Potential stem cell treatments

Stem cell treatments have the potential to change the face of human disease and alleviate suffering. The ability of stem cells to self-renew and give rise to subsequent generations that can differentiate offers a large potential to culture tissues that can replace diseased and damaged tissues in the body, without the risk of rejection and side effects.

A number of stem cell treatments exist, although most are still experimental and/or costly, with the notable exception of bone marrow transplantation.
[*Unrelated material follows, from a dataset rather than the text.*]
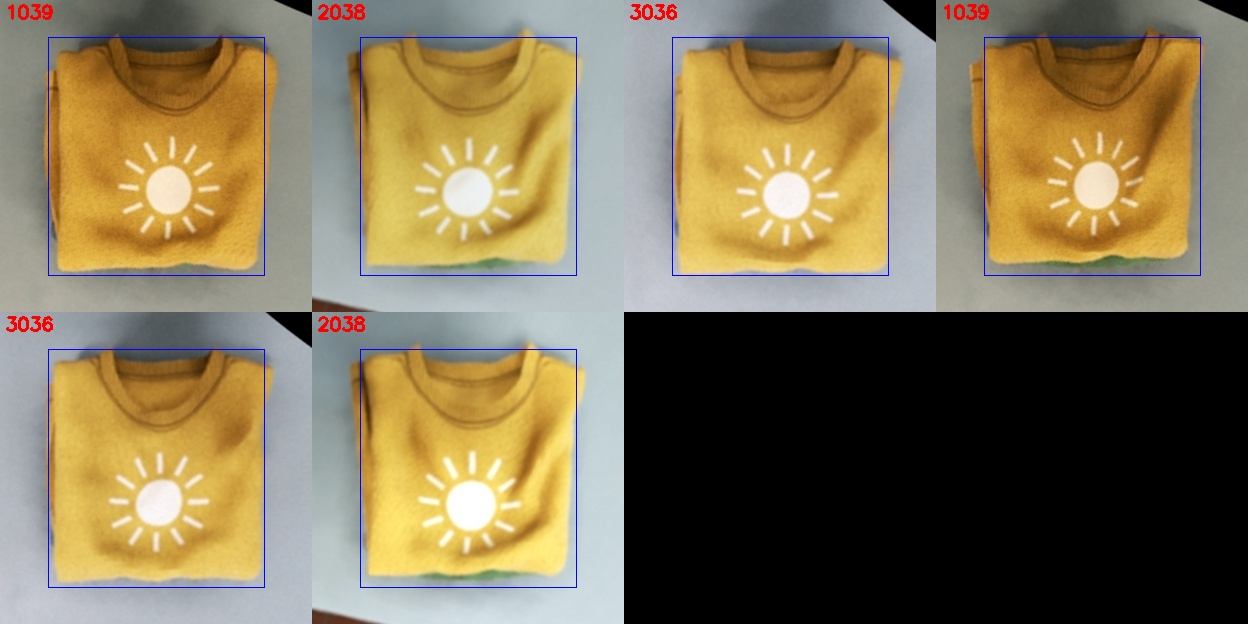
Medical researchers anticipate one day being able to use technologies derived from adult and embryonic stem cell research to treat cancer, Type 1 diabetes mellitus, Parkinson’s disease, Huntington’s disease,Celiac Disease, cardiac failure, muscle damage and neurological disorders, along with many others.

1. Brain damage

Stroke and traumatic brain injury lead to cell death, characterized by a loss of neurons and oligodendrocytes within the brain. Healthy adult brains contain neural stem cells which divide and to maintain general stem cell numbers, or become progenitor cells. In the case of brain injury, although the reparative process appears to initiate, substantial recovery is rarely observed in adults, suggesting a lack of robustness.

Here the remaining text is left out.